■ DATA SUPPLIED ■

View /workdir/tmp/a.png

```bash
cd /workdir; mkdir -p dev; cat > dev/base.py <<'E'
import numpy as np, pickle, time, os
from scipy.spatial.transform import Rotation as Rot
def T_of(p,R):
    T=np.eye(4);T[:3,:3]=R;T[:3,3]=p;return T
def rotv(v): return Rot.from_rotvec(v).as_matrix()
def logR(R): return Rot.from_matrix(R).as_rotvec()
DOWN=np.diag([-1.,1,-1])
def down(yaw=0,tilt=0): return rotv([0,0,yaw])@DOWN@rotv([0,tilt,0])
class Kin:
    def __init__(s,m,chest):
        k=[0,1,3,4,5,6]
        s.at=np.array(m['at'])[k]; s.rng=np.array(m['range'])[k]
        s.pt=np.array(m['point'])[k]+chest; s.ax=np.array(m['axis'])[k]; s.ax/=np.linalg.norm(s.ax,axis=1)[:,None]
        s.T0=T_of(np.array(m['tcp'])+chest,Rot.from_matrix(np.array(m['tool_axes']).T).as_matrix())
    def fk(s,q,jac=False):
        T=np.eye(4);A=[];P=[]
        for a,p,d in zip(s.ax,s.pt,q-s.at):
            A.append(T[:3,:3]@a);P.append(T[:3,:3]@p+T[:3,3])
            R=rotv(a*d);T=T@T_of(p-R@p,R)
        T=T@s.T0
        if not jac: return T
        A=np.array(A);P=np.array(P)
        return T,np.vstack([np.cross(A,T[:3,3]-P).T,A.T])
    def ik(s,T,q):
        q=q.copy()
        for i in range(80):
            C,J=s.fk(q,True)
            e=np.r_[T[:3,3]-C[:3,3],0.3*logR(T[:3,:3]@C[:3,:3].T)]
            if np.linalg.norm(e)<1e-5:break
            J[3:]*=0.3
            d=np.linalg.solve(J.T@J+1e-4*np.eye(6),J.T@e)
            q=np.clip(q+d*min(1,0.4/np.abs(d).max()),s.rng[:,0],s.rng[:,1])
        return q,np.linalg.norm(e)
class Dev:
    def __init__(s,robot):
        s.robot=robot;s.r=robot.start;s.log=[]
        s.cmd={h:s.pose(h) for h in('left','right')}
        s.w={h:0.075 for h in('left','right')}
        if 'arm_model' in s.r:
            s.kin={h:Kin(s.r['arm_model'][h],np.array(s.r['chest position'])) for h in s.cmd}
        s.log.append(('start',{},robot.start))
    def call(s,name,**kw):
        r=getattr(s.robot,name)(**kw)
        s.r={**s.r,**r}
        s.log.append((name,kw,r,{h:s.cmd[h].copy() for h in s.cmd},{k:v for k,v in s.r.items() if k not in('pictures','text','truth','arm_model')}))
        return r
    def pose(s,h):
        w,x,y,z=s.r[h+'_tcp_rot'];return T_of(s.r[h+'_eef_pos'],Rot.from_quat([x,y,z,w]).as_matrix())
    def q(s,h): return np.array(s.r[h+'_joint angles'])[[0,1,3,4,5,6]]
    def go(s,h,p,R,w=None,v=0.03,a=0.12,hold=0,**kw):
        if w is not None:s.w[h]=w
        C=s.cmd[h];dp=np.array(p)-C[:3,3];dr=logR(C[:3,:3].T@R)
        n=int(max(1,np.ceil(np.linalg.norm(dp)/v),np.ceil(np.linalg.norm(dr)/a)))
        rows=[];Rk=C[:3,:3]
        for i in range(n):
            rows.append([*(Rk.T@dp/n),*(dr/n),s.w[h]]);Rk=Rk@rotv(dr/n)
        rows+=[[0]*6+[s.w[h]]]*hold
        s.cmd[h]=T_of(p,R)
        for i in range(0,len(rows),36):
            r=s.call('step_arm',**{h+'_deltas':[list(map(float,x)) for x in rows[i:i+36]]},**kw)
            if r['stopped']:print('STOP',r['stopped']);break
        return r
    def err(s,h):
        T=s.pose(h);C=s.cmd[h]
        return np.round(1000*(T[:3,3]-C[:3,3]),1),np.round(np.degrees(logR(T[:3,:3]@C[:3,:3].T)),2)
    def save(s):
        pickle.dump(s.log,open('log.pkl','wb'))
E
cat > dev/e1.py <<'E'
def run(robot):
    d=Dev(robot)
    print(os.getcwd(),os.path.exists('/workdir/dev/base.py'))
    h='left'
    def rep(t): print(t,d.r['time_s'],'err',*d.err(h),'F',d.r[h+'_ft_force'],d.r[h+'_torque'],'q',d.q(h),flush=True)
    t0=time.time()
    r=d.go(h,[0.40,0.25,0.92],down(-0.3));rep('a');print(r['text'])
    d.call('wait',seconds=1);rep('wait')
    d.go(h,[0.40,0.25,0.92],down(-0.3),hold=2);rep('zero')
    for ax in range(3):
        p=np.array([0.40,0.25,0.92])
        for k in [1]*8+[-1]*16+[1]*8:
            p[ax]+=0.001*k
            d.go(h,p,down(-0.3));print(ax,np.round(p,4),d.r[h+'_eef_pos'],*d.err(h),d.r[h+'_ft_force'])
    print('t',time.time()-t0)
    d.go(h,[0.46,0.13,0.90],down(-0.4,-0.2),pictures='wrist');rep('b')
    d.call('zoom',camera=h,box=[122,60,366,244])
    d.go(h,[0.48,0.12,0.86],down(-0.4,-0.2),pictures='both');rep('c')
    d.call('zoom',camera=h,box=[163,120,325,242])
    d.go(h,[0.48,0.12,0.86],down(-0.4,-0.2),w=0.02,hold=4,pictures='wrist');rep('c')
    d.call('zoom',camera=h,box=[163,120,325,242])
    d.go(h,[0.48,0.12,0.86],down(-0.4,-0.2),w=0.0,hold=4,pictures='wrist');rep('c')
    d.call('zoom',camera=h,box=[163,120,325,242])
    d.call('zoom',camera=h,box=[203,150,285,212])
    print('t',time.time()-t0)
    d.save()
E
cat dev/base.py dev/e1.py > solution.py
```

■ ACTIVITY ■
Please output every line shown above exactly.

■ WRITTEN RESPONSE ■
View /workdir/tmp/a.png

```bash
cd /workdir; mkdir -p dev; cat > dev/base.py <<'E'
import numpy as np, pickle, time, os
from scipy.spatial.transform import Rotation as Rot
def T_of(p,R):
    T=np.eye(4);T[:3,:3]=R;T[:3,3]=p;return T
def rotv(v): return Rot.from_rotvec(v).as_matrix()
def logR(R): return Rot.from_matrix(R).as_rotvec()
DOWN=np.diag([-1.,1,-1])
def down(yaw=0,tilt=0): return rotv([0,0,yaw])@DOWN@rotv([0,tilt,0])
class Kin:
    def __init__(s,m,chest):
        k=[0,1,3,4,5,6]
        s.at=np.array(m['at'])[k]; s.rng=np.array(m['range'])[k]
        s.pt=np.array(m['point'])[k]+chest; s.ax=np.array(m['axis'])[k]; s.ax/=np.linalg.norm(s.ax,axis=1)[:,None]
        s.T0=T_of(np.array(m['tcp'])+chest,Rot.from_matrix(np.array(m['tool_axes']).T).as_matrix())
    def fk(s,q,jac=False):
        T=np.eye(4);A=[];P=[]
        for a,p,d in zip(s.ax,s.pt,q-s.at):
            A.append(T[:3,:3]@a);P.append(T[:3,:3]@p+T[:3,3])
            R=rotv(a*d);T=T@T_of(p-R@p,R)
        T=T@s.T0
        if not jac: return T
        A=np.array(A);P=np.array(P)
        return T,np.vstack([np.cross(A,T[:3,3]-P).T,A.T])
    def ik(s,T,q):
        q=q.copy()
        for i in range(80):
            C,J=s.fk(q,True)
            e=np.r_[T[:3,3]-C[:3,3],0.3*logR(T[:3,:3]@C[:3,:3].T)]
            if np.linalg.norm(e)<1e-5:break
            J[3:]*=0.3
            d=np.linalg.solve(J.T@J+1e-4*np.eye(6),J.T@e)
            q=np.clip(q+d*min(1,0.4/np.abs(d).max()),s.rng[:,0],s.rng[:,1])
        return q,np.linalg.norm(e)
class Dev:
    def __init__(s,robot):
        s.robot=robot;s.r=robot.start;s.log=[]
        s.cmd={h:s.pose(h) for h in('left','right')}
        s.w={h:0.075 for h in('left','right')}
        if 'arm_model' in s.r:
            s.kin={h:Kin(s.r['arm_model'][h],np.array(s.r['chest position'])) for h in s.cmd}
        s.log.append(('start',{},robot.start))
    def call(s,name,**kw):
        r=getattr(s.robot,name)(**kw)
        s.r={**s.r,**r}
        s.log.append((name,kw,r,{h:s.cmd[h].copy() for h in s.cmd},{k:v for k,v in s.r.items() if k not in('pictures','text','truth','arm_model')}))
        return r
    def pose(s,h):
        w,x,y,z=s.r[h+'_tcp_rot'];return T_of(s.r[h+'_eef_pos'],Rot.from_quat([x,y,z,w]).as_matrix())
    def q(s,h): return np.array(s.r[h+'_joint angles'])[[0,1,3,4,5,6]]
    def go(s,h,p,R,w=None,v=0.03,a=0.12,hold=0,**kw):
        if w is not None:s.w[h]=w
        C=s.cmd[h];dp=np.array(p)-C[:3,3];dr=logR(C[:3,:3].T@R)
        n=int(max(1,np.ceil(np.linalg.norm(dp)/v),np.ceil(np.linalg.norm(dr)/a)))
        rows=[];Rk=C[:3,:3]
        for i in range(n):
            rows.append([*(Rk.T@dp/n),*(dr/n),s.w[h]]);Rk=Rk@rotv(dr/n)
        rows+=[[0]*6+[s.w[h]]]*hold
        s.cmd[h]=T_of(p,R)
        for i in range(0,len(rows),36):
            r=s.call('step_arm',**{h+'_deltas':[list(map(float,x)) for x in rows[i:i+36]]},**kw)
            if r['stopped']:print('STOP',r['stopped']);break
        return r
    def err(s,h):
        T=s.pose(h);C=s.cmd[h]
        return np.round(1000*(T[:3,3]-C[:3,3]),1),np.round(np.degrees(logR(T[:3,:3]@C[:3,:3].T)),2)
    def save(s):
        pickle.dump(s.log,open('log.pkl','wb'))
E
cat > dev/e1.py <<'E'
def run(robot):
    d=Dev(robot)
    print(os.getcwd(),os.path.exists('/workdir/dev/base.py'))
    h='left'
    def rep(t): print(t,d.r['time_s'],'err',*d.err(h),'F',d.r[h+'_ft_force'],d.r[h+'_torque'],'q',d.q(h),flush=True)
    t0=time.time()
    r=d.go(h,[0.40,0.25,0.92],down(-0.3));rep('a');print(r['text'])
    d.call('wait',seconds=1);rep('wait')
    d.go(h,[0.40,0.25,0.92],down(-0.3),hold=2);rep('zero')
    for ax in range(3):
        p=np.array([0.40,0.25,0.92])
        for k in [1]*8+[-1]*16+[1]*8:
            p[ax]+=0.001*k
            d.go(h,p,down(-0.3));print(ax,np.round(p,4),d.r[h+'_eef_pos'],*d.err(h),d.r[h+'_ft_force'])
    print('t',time.time()-t0)
    d.go(h,[0.46,0.13,0.90],down(-0.4,-0.2),pictures='wrist');rep('b')
    d.call('zoom',camera=h,box=[122,60,366,244])
    d.go(h,[0.48,0.12,0.86],down(-0.4,-0.2),pictures='both');rep('c')
    d.call('zoom',camera=h,box=[163,120,325,242])
    d.go(h,[0.48,0.12,0.86],down(-0.4,-0.2),w=0.02,hold=4,pictures='wrist');rep('c')
    d.call('zoom',camera=h,box=[163,120,325,242])
    d.go(h,[0.48,0.12,0.86],down(-0.4,-0.2),w=0.0,hold=4,pictures='wrist');rep('c')
    d.call('zoom',camera=h,box=[163,120,325,242])
    d.call('zoom',camera=h,box=[203,150,285,212])
    print('t',time.time()-t0)
    d.save()
E
cat dev/base.py dev/e1.py > solution.py
```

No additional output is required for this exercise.